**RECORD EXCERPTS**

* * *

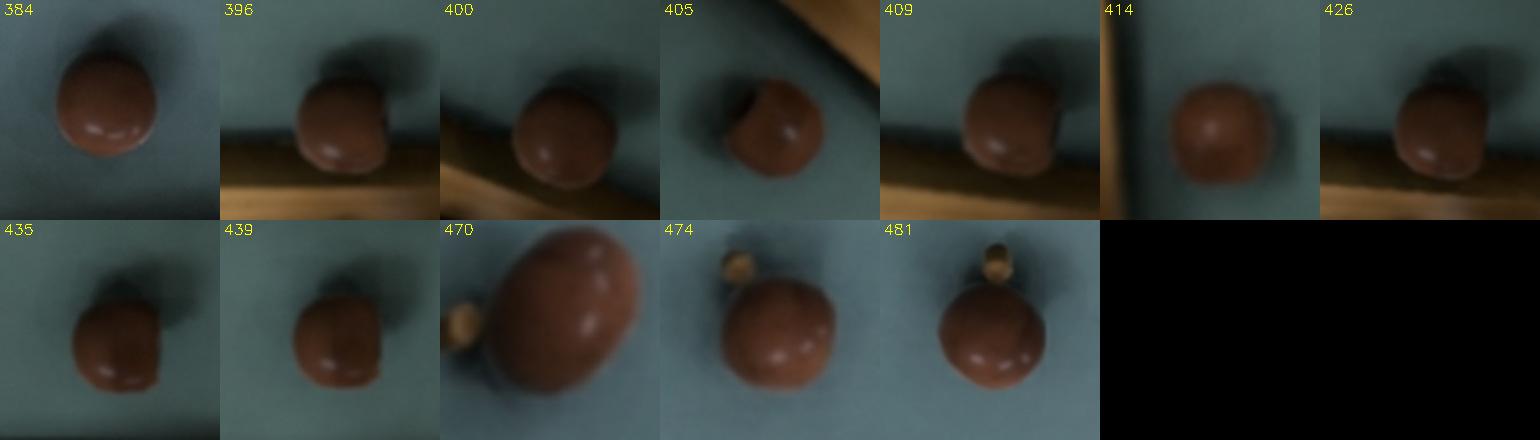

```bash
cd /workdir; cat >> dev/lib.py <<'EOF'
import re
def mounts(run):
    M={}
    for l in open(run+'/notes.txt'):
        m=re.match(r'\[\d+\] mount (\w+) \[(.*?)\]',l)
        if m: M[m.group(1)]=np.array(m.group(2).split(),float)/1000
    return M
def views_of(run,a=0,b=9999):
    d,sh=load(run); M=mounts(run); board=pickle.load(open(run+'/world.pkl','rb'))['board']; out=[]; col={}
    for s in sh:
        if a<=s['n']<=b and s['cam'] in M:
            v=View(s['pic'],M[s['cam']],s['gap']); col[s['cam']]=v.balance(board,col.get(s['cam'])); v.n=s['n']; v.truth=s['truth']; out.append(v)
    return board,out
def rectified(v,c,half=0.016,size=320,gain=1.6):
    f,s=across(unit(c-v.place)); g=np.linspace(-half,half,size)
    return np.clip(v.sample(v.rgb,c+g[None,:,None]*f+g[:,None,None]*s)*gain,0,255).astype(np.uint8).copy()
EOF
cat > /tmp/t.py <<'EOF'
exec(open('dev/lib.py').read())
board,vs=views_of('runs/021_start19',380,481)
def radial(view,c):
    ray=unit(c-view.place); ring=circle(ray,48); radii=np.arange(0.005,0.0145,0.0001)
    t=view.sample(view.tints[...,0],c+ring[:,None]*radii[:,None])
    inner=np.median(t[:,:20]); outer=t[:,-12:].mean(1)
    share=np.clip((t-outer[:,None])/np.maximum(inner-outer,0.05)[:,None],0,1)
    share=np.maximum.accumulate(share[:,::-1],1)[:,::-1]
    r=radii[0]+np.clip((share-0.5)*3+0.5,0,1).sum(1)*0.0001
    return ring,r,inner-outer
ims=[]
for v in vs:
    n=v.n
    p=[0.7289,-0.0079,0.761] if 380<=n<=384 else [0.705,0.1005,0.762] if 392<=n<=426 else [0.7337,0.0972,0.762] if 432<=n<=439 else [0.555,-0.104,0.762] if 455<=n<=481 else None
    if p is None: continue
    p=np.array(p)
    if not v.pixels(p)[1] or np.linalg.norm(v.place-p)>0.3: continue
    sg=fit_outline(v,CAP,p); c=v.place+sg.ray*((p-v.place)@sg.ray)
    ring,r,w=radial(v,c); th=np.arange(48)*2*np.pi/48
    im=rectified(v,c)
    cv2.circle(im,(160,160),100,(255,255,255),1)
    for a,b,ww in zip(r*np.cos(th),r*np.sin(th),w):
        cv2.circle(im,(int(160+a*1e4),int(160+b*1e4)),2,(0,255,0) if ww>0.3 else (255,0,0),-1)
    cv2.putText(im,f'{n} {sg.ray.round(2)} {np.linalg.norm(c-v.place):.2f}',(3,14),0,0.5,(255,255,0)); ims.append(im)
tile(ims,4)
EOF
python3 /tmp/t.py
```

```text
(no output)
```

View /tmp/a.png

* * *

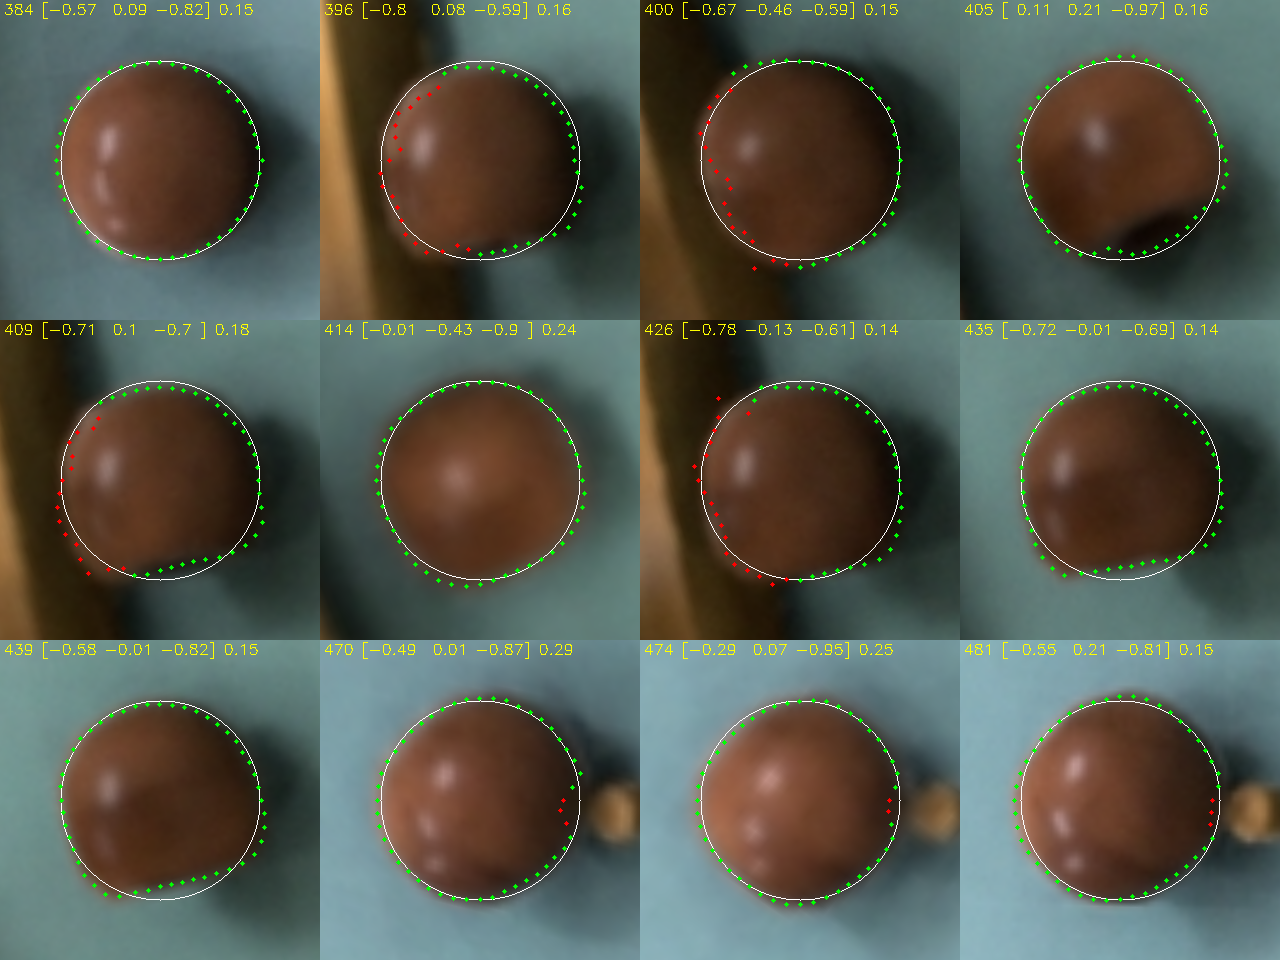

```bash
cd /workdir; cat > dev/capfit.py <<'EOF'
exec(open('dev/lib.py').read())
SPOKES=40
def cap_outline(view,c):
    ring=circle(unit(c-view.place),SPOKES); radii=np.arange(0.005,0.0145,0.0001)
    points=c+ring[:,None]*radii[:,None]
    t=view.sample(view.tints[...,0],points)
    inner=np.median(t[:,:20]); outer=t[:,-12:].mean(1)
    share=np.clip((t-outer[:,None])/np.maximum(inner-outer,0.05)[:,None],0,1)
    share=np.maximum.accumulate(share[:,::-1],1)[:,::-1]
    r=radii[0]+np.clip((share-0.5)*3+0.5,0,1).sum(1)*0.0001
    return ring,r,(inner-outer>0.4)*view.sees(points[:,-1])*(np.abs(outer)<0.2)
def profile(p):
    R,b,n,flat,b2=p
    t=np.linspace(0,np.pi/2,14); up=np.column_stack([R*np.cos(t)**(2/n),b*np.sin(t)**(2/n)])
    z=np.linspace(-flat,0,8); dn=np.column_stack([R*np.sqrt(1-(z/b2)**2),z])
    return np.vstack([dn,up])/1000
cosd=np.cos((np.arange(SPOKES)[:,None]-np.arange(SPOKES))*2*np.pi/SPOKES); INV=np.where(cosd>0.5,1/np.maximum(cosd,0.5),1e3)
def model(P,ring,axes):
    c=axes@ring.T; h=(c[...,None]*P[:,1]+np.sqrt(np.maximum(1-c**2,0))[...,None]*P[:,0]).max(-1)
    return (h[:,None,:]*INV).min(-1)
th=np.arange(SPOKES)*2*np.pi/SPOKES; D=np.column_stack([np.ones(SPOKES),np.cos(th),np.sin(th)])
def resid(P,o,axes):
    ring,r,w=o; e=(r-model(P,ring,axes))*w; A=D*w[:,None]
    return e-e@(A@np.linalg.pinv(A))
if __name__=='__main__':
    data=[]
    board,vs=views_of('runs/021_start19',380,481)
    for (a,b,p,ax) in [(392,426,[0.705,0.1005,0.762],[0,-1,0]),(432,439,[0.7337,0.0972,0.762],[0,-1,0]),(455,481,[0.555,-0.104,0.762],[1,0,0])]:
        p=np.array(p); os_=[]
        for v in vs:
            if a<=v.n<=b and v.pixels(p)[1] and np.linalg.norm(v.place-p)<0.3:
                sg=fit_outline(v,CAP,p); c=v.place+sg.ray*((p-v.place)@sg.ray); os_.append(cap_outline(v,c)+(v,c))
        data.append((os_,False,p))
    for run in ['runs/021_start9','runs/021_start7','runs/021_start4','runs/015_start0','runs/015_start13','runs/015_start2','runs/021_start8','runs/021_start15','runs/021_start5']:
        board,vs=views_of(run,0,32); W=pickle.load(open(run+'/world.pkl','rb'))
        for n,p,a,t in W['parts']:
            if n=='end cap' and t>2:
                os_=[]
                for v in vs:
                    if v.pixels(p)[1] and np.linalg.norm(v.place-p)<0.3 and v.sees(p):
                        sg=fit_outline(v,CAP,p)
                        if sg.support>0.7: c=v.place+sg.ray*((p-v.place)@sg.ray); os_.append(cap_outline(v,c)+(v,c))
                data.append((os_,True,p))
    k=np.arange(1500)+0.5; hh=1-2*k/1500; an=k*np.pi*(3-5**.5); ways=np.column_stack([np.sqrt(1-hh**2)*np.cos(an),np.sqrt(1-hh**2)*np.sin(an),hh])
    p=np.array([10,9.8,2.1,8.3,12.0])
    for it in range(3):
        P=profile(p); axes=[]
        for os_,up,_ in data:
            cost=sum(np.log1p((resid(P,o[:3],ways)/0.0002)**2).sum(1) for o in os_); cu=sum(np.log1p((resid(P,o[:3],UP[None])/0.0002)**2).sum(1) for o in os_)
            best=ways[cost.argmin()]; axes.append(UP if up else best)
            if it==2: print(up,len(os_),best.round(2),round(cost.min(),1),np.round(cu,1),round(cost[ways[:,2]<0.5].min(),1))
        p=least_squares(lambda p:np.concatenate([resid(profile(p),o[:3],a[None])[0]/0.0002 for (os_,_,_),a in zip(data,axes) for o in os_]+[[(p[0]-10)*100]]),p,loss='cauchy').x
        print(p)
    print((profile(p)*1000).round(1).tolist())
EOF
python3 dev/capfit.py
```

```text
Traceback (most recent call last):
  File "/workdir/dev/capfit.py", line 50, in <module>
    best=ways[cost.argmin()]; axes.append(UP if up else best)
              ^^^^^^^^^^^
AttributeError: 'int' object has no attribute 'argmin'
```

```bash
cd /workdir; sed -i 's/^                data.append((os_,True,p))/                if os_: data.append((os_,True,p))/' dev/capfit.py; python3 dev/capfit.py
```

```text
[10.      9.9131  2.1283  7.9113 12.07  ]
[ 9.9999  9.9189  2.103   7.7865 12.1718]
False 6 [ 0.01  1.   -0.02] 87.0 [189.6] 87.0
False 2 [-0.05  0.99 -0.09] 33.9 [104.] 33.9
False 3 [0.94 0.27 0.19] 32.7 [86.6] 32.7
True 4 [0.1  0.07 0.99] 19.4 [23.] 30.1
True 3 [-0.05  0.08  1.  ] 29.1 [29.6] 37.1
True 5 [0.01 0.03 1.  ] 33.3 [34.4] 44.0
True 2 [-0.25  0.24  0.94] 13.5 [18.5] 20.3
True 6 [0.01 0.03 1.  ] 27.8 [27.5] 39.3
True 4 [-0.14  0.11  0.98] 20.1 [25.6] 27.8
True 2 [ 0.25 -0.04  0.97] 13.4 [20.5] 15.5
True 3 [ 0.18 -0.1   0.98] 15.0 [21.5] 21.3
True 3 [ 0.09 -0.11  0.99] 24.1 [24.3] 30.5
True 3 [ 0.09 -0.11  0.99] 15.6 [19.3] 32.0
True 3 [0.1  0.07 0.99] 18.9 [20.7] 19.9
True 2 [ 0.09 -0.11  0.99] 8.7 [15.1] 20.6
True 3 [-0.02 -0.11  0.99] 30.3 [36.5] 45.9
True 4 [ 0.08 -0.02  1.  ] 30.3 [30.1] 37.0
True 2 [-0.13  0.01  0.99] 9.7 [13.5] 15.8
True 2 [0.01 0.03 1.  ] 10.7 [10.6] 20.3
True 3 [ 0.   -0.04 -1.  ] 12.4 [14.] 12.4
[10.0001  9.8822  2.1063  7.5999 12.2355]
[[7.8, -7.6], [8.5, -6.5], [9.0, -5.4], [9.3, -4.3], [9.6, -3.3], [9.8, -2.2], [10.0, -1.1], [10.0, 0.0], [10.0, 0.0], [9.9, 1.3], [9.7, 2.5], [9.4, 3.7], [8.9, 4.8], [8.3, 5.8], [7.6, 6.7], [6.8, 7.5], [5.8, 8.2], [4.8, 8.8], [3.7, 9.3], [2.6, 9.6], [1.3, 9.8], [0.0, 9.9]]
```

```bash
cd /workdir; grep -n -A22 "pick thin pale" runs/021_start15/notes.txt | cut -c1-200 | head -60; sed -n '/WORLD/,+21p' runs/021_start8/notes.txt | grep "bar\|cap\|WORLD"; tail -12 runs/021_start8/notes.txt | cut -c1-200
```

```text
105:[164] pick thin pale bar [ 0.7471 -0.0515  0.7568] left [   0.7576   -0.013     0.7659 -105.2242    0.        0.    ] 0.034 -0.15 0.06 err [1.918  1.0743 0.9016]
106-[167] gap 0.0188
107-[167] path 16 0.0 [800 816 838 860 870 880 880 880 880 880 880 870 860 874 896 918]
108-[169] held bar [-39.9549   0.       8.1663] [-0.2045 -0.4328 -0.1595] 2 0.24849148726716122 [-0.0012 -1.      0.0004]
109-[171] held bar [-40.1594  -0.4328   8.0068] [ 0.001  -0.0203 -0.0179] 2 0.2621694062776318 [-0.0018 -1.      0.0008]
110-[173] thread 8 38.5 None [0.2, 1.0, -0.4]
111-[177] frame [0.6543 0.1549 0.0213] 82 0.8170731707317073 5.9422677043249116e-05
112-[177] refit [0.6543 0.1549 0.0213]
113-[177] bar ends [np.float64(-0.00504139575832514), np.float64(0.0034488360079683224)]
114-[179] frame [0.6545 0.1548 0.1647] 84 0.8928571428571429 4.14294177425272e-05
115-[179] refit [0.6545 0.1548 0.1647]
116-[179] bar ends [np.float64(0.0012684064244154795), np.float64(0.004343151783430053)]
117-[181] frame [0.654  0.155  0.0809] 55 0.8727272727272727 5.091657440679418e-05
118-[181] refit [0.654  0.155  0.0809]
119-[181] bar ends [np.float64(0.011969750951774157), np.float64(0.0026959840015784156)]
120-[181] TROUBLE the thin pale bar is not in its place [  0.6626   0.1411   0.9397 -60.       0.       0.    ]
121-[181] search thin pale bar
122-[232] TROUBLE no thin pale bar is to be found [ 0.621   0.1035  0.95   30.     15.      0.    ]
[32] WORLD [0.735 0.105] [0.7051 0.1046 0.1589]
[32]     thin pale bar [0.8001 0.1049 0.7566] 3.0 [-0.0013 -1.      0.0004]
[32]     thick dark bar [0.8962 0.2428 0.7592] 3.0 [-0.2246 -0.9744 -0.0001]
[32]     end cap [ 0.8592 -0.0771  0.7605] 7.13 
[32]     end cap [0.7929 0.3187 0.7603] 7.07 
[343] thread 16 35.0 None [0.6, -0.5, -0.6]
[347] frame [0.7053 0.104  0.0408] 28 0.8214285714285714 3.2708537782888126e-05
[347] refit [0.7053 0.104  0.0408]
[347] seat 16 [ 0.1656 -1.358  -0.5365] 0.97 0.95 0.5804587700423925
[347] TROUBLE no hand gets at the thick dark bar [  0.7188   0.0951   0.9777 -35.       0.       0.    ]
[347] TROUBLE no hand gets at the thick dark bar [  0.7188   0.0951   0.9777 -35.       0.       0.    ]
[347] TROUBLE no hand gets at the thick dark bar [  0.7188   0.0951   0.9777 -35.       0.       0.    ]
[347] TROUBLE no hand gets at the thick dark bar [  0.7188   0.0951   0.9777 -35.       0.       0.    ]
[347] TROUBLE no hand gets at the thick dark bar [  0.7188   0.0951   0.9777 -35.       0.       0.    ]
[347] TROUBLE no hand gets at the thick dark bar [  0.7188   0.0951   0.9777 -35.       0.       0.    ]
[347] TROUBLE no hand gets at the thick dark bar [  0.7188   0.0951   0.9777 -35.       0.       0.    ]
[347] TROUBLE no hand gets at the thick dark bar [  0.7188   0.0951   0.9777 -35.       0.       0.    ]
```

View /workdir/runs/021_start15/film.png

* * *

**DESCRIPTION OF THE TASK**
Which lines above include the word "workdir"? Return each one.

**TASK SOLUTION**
cd /workdir; cat >> dev/lib.py <<'EOF'
cd /workdir; cat > dev/capfit.py <<'EOF'
  File "/workdir/dev/capfit.py", line 50, in <module>
cd /workdir; sed -i 's/^                data.append((os_,True,p))/                if os_: data.append((os_,True,p))/' dev/capfit.py; python3 dev/capfit.py
cd /workdir; grep -n -A22 "pick thin pale" runs/021_start15/notes.txt | cut -c1-200 | head -60; sed -n '/WORLD/,+21p' runs/021_start8/notes.txt | grep "bar\|cap\|WORLD"; tail -12 runs/021_start8/notes.txt | cut -c1-200
View /workdir/runs/021_start15/film.png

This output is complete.